Tekashi 6ix9ine was hit with a 45-day jail sentence on November 12 after admitting to violating his probation by skipping drug treatment, taking bootleg Adderall, and leaving South Florida without permission. The “Gummo” rapper, whose legal name is Daniel Hernandez, will spend slightly less time behind bars, however, as Judge Paul Engelmayer is applying time served since his October 29 arrest to this punishment.
Hernandez was also sentenced to an additional year of supervised release. He is being ordered to spend his first two months out of jail largely at home, so nobody will be subjected to a live performance anytime soon. He’ll also be on a curfew for one month after his stint at home wraps.
Before Engelmayer handed down his sentence, Hernandez asked for leniency, pointing to how he has been stuck in solitary confinement since his arrest. In Brooklyn federal jail, the warden told him that he would be in special housing throughout his time there. Both the Manhattan federal prosecutor and Hernandez’s attorney, Lance Lazzaro, told Engelmayer about the Bloods gang members currently incarcerated there. Prosecutors had recommended 30 days of incarceration for the probation violations in addition to the home confinement and year of probation post-release.
Hernandez asked for the judge’s mercy, saying he felt “disappointed” in himself for returning to jail.
“I did four years and seven months faithfully under supervision, no problem, and I’m not minimizing my actions. I fully take responsibility,” he continued. Hernandez admitted that he let himself and his family down and reflected on his past bad judgment. He didn’t want Engelmayer to “get the wrong impression” and think of him as “ill-mannered.”
“I don’t want to go back to the box, and I know that I have no choice [but] to go back to the box,” he said, saying shortly thereafter, “Please have mercy on my sentence, and I’m sorry.”
Hernandez, who appeared in dark-colored jail scrubs, appeared to show little emotion as he made his pitch for a lesser sentence. As Engelmayer handed down his sentence, the judge said that he had planned on issuing a sentence that was longer than prosecutors’ recommendation. In his view, Hernandez just kept messing up.

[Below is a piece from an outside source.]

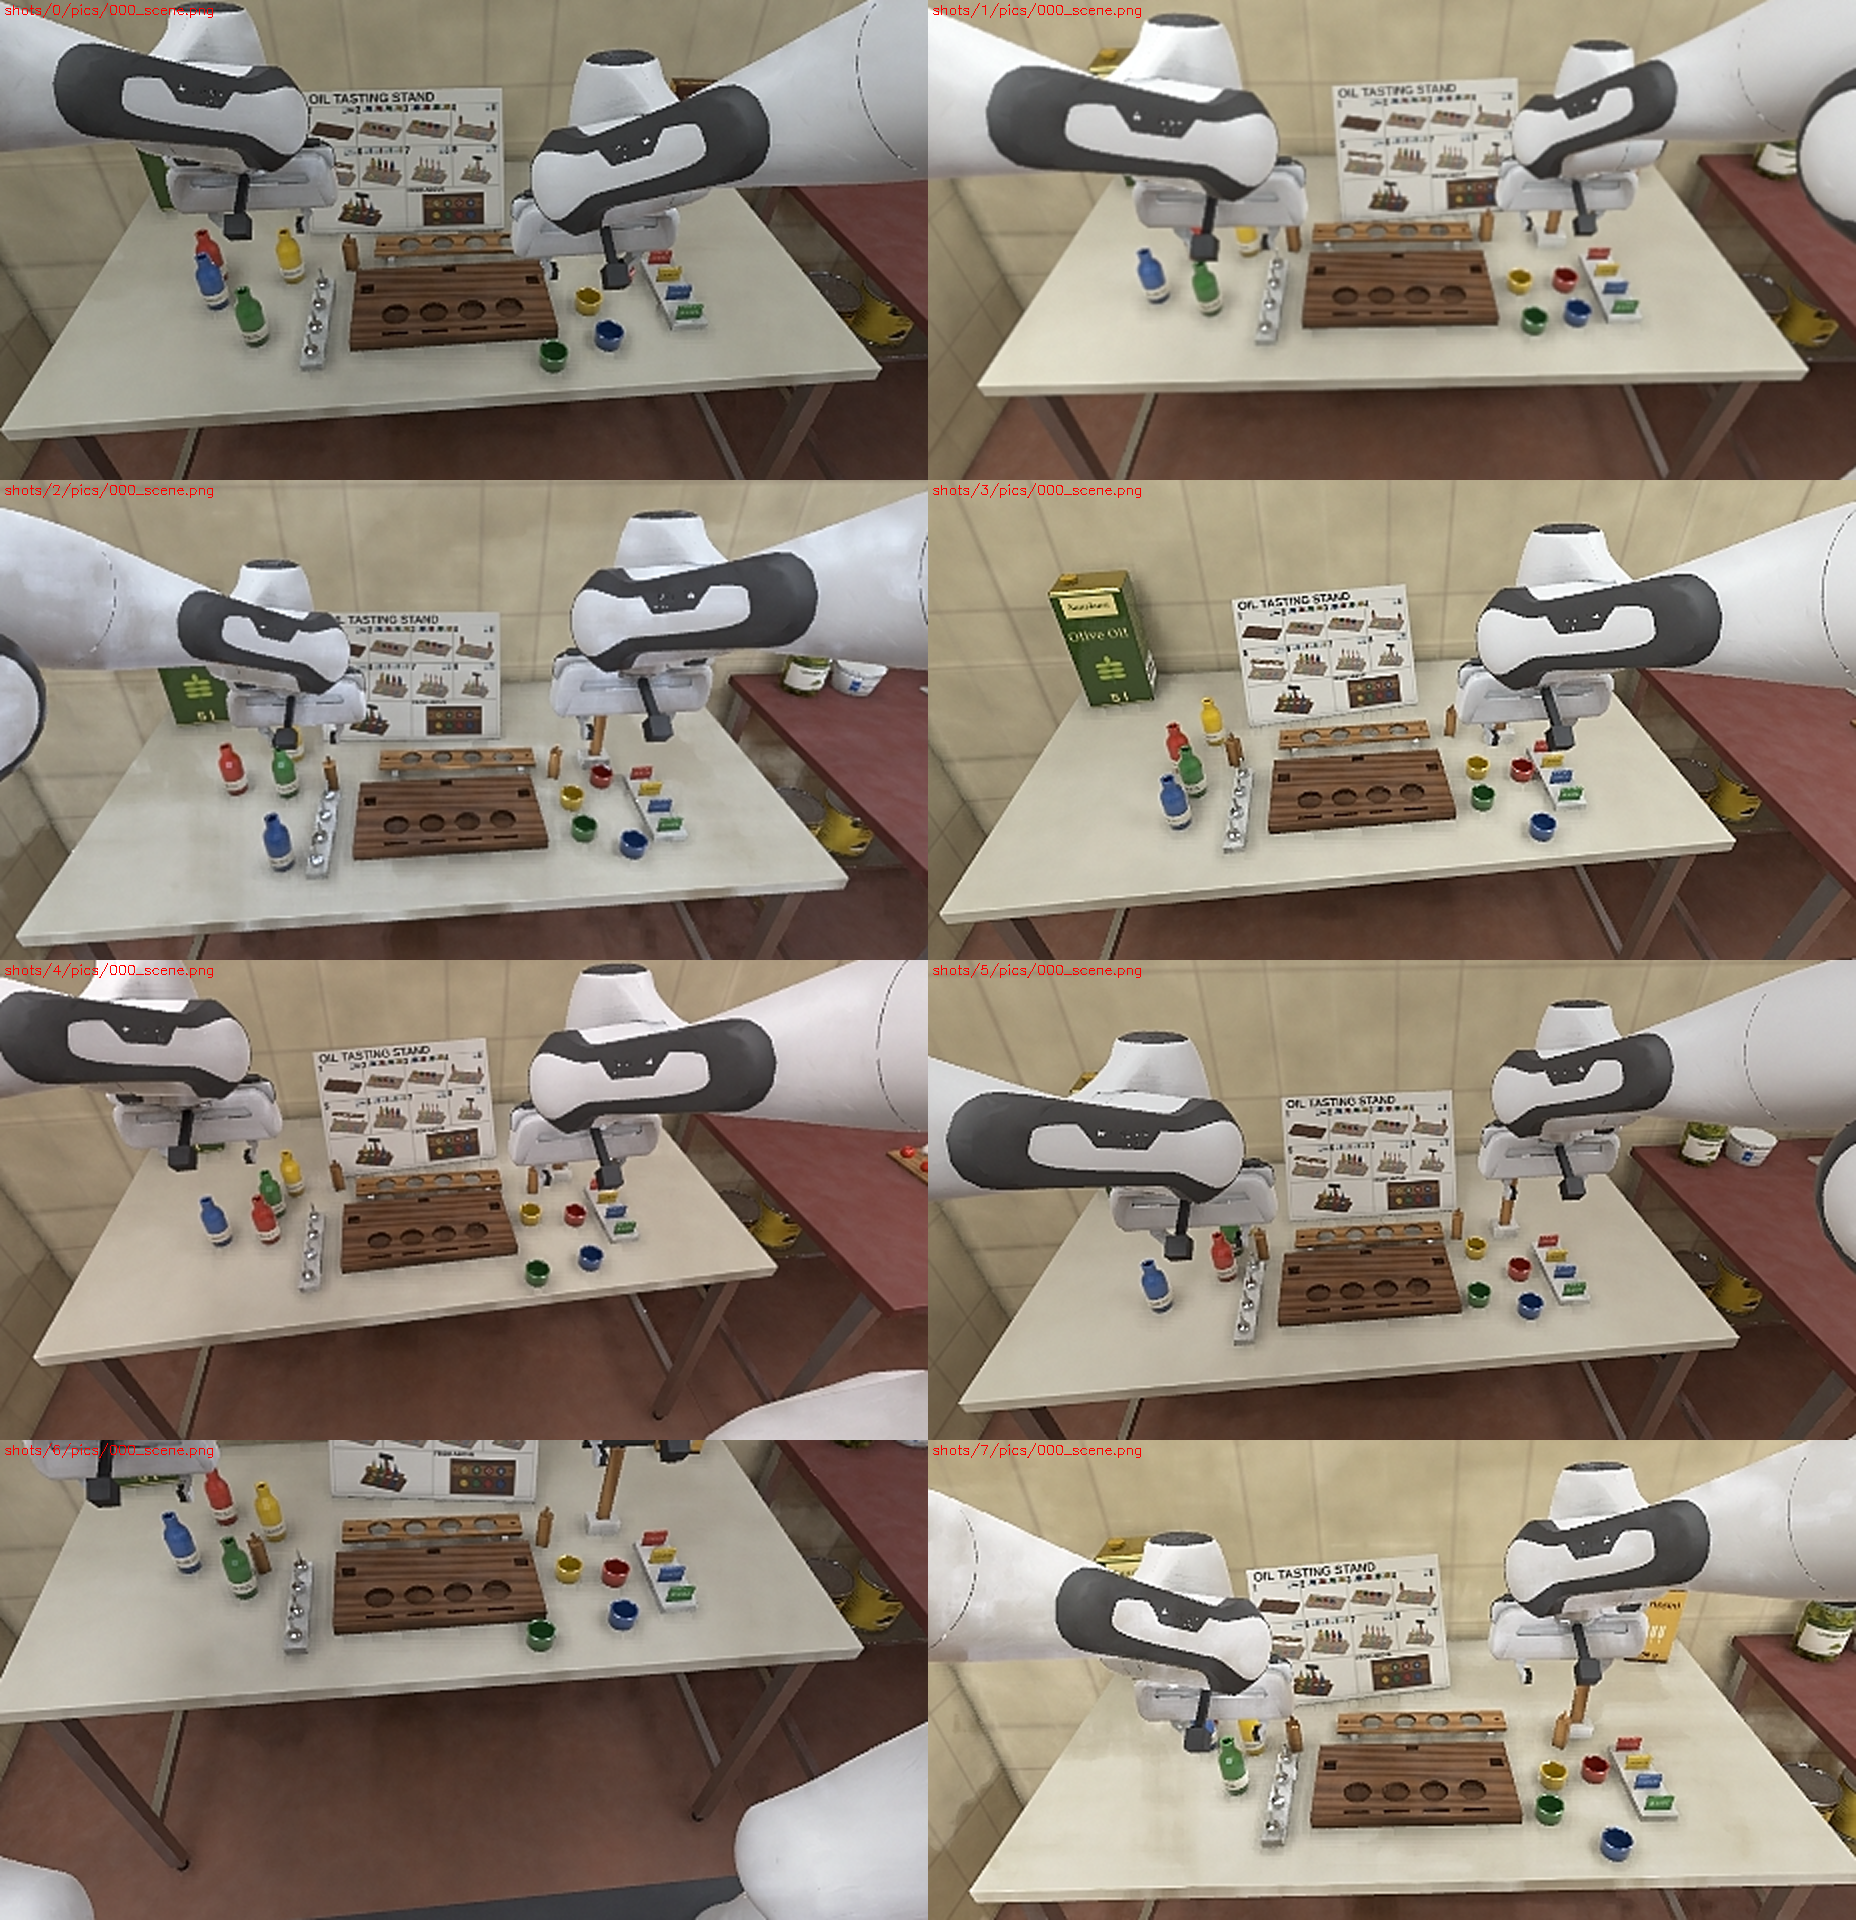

“You told me that you’d grown up; you told me that you had matured,” Engelmayer said, referring to Hernandez’s sentencing proceeding more than five years ago. “The bottom line is that I see a pattern here,” he said, adding that despite Hernandez being a “famous” rapper, the same rules apply to him as anyone else.
In February 2019, Hernandez copped to nine federal counts after his racketeering arrest in November 2018 stemming from his involvement in the Nine Trey Bloods gang. Hernandez, who had been facing 47 years to life behind bars, brokered a plea deal and prosecutors agreed to request a sentence below any mandatory minimum if he cooperated with them.
And cooperate he did: Hernandez testified against two ex-associates in September 2019 in the racketeering trial against Nine Trey Gangsta Bloods members Anthony “Harv” Ellison and Aljermiah “Nuke” Mack. While Hernandez was on the stand, he dropped so many dimes that the #HernandezSnitch9 hashtag started trending. He snitched on members from street-level gangsters to high-profile musicians, going so far as to claim that Cardi B and Jim Jones were in the Bloods and Nine Trey, respectively.
He was ultimately sentenced to 24 months in prison and five years of supervised release in December 2019 with the caveat that he would be released late in 2020 with time served. Hernandez was released in the spring of 2020, however, as the COVID-19 pandemic enabled some inmates with health issues to leave prison early under “compassionate release.” Hernandez’s probation was supposed to be up this December. So had he just followed the rules for less than two more months, he would have been free to terrorize everyone with his music. Alas, it’s hard to teach a middling rapper new tricks.